The Minneapolis Park and Recreation Board is in the process of orchestrating a master planning process to explore methods of balancing water management and use of the Hiawatha Golf Course property. The Community Advisory Committee (CAC) process is one of the best paths to a robust conversation supporting the master planning process. During the master planning process, the CAC will meet frequently, even as MPRB staff and consultants reach out to others interested in the future of the golf course property through other formal and informal input opportunities.

The MPRB has updated its website with a page that is directed solely to this project. The site is being populated with a calendar of meetings and events, master planning progress updates, and presentations made during CAC and other meetings—in addition to the core materials gathered through the past few years of study. There are links to work being conducted by other agencies that might inform the work of master planning the golf course property, and a link that allows interested stakeholders to be notified about the project.

CAC meetings are open to the public, and formal meeting notices will be sent out by email. The final 15 minutes of each meeting are dedicated to providing the public an opportunity to address the CAC and members of the public in attendance.

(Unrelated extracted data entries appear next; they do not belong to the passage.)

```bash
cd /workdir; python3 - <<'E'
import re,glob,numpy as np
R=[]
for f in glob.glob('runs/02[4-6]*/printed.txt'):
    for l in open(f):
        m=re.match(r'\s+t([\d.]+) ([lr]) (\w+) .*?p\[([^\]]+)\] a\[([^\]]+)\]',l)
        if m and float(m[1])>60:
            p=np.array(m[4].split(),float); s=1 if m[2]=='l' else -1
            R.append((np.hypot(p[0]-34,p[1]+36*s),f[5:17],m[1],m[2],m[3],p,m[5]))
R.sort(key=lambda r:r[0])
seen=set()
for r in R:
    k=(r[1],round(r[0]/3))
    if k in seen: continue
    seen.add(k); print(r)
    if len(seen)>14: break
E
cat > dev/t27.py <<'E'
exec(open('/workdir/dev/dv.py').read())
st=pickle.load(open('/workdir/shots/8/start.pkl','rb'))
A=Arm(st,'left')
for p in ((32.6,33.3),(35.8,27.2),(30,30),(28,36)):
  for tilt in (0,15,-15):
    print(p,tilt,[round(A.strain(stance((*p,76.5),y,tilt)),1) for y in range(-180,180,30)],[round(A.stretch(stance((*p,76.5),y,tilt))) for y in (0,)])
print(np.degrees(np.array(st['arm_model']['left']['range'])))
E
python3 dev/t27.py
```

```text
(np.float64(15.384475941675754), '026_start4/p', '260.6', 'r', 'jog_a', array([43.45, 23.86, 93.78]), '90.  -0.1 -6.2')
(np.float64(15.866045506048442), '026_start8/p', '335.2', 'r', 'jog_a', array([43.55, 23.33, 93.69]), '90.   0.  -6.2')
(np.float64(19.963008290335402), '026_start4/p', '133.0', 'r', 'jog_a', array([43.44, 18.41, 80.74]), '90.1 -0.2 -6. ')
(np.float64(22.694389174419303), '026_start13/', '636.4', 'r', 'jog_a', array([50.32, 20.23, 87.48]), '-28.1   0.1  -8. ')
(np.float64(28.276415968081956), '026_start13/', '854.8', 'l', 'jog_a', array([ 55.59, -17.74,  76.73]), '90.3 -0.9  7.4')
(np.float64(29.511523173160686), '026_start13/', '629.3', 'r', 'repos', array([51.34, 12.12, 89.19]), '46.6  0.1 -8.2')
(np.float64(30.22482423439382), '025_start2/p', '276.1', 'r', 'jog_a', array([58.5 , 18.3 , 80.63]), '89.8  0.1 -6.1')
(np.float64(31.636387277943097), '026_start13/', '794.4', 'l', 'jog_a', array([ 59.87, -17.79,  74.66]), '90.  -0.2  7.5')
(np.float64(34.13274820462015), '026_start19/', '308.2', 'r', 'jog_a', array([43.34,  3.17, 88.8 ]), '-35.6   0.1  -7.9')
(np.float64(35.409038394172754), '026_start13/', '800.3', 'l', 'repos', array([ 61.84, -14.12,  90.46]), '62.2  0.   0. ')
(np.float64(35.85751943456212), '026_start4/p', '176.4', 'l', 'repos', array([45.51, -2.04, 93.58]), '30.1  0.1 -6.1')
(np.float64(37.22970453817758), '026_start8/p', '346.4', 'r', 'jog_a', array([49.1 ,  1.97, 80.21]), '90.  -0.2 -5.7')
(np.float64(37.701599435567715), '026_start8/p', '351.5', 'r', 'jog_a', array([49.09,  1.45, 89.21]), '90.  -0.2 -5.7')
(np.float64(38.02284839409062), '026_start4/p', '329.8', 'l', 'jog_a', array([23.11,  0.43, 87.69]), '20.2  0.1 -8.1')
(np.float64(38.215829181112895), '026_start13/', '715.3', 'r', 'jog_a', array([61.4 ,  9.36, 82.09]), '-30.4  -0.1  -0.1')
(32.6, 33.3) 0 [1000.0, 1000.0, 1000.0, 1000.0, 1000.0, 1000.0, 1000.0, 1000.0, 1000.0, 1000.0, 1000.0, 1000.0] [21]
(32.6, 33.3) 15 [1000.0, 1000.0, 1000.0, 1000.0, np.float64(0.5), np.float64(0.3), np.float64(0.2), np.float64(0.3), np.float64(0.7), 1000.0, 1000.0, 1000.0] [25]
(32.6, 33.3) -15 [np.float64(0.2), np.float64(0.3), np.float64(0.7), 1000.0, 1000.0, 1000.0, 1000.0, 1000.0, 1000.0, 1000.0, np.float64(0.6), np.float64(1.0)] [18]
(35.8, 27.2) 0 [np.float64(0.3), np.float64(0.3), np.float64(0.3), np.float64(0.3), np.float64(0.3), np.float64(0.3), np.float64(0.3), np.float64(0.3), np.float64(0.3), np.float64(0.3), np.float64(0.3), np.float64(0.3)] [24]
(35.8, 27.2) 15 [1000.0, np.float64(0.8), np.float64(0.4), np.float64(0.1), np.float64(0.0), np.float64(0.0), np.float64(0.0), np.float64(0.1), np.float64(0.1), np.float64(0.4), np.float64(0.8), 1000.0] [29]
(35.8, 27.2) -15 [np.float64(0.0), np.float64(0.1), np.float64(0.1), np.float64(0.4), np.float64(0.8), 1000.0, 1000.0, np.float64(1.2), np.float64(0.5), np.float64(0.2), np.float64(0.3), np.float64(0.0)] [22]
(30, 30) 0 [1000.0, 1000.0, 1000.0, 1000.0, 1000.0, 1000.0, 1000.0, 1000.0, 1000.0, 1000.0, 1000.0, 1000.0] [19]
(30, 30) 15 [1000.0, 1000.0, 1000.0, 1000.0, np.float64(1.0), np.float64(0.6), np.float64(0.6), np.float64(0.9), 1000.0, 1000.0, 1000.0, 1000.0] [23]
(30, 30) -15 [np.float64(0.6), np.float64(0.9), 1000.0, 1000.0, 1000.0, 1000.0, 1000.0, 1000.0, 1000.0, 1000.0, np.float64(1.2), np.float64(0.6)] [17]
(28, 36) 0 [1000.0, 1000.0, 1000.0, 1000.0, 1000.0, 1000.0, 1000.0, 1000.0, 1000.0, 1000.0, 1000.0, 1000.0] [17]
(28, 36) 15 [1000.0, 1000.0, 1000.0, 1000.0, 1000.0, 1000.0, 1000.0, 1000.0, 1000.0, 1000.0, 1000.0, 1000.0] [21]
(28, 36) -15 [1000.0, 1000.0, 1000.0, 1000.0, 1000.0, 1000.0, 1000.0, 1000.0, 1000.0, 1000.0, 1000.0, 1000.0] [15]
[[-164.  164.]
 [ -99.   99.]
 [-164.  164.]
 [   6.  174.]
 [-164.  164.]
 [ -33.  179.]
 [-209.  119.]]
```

Previously, three initial concept alternatives created for the Hiawatha Golf Course Property Master Plan debuted at the CAC meeting on March 7, 2019. Feedback on the three concepts was collected at the meeting, via online survey and at Focus Sessions held on March 18 and 19. The three concepts and a summary of feedback received is posted on the Hiawatha Golf Course Property Master Plan project page.

The June 11 CAC meeting was the beginning of a design workshop in which CAC members will decide on an outline for a single preferred design alternative for the golf course property. The CAC will discuss what they like and don’t like about the three concepts, potentially propose ideas that are a combination of any of the concepts, or propose new ideas that fit the project's vision and guiding principles. 

This outline can be rudimentary. It's a set of instructions for the design team to take and refine to create a single preferred design alternative, which will be presented at a later CAC meeting. An additional CAC meeting is being scheduled to continue the conversation begun on June 11th. 

All CAC meetings are public and anyone interested in the creation a long-term plan for the Hiawatha Golf Course Property is welcome to attend. Snacks, refreshments, and passive children's activities are provided. Please contact Cindy Anderson at 612-230-6472 or canderson@minneapolisparks.org to request language, access or interpretation accommodations. 

If you have questions or comments about the project can be submitted here: https://www.surveymonkey.com/r/lake-hiawatha

Previous Action

At the July 25, 2018 Minneapolis Park and Recreation Board (MPRB) of Commisioners meeting, commissioners approved a modified Resolution 2018-230 after the Hiawatha Golf Course Property Master Plan CAC requested clarification on the parameters of the new master plan for the property.

After a lengthy public testimony period and board debate, commissioners voted 6-2 to approve the modified version of Resolution 2018-230. The modified resolution directs the CAC to only consider a reduced pumping scenario and bring forward a solution that includes, at a minimum, a flood-resilient and ecologically-driven nine-hole configuration for a golf course on the property.

The modified Resolution 2018-230 also included Board direction to the CAC to reflect in the master plan appropriate methods of recognizing the role of Hiawatha Golf Course and the history of black golfers in the Minneapolis park system.

Please visit the project page for more information and to sign up for notification of upcoming meetings.

Lake Nokomis Shoreline Enhancements

The Latest: No new updates at this time.

About this Project:
Shoreline enhancements will improve habitat for both aquatic and upland animal species. It will stabilize erosion, seek to remove invasive plants, and create a functional continuum of shoreline zones. Plantings will accommodate fluctuations in water level, allowing for resilience to changing water level conditions in the lake. Improvements will be constructed primarily along the north shoreline of the lake. 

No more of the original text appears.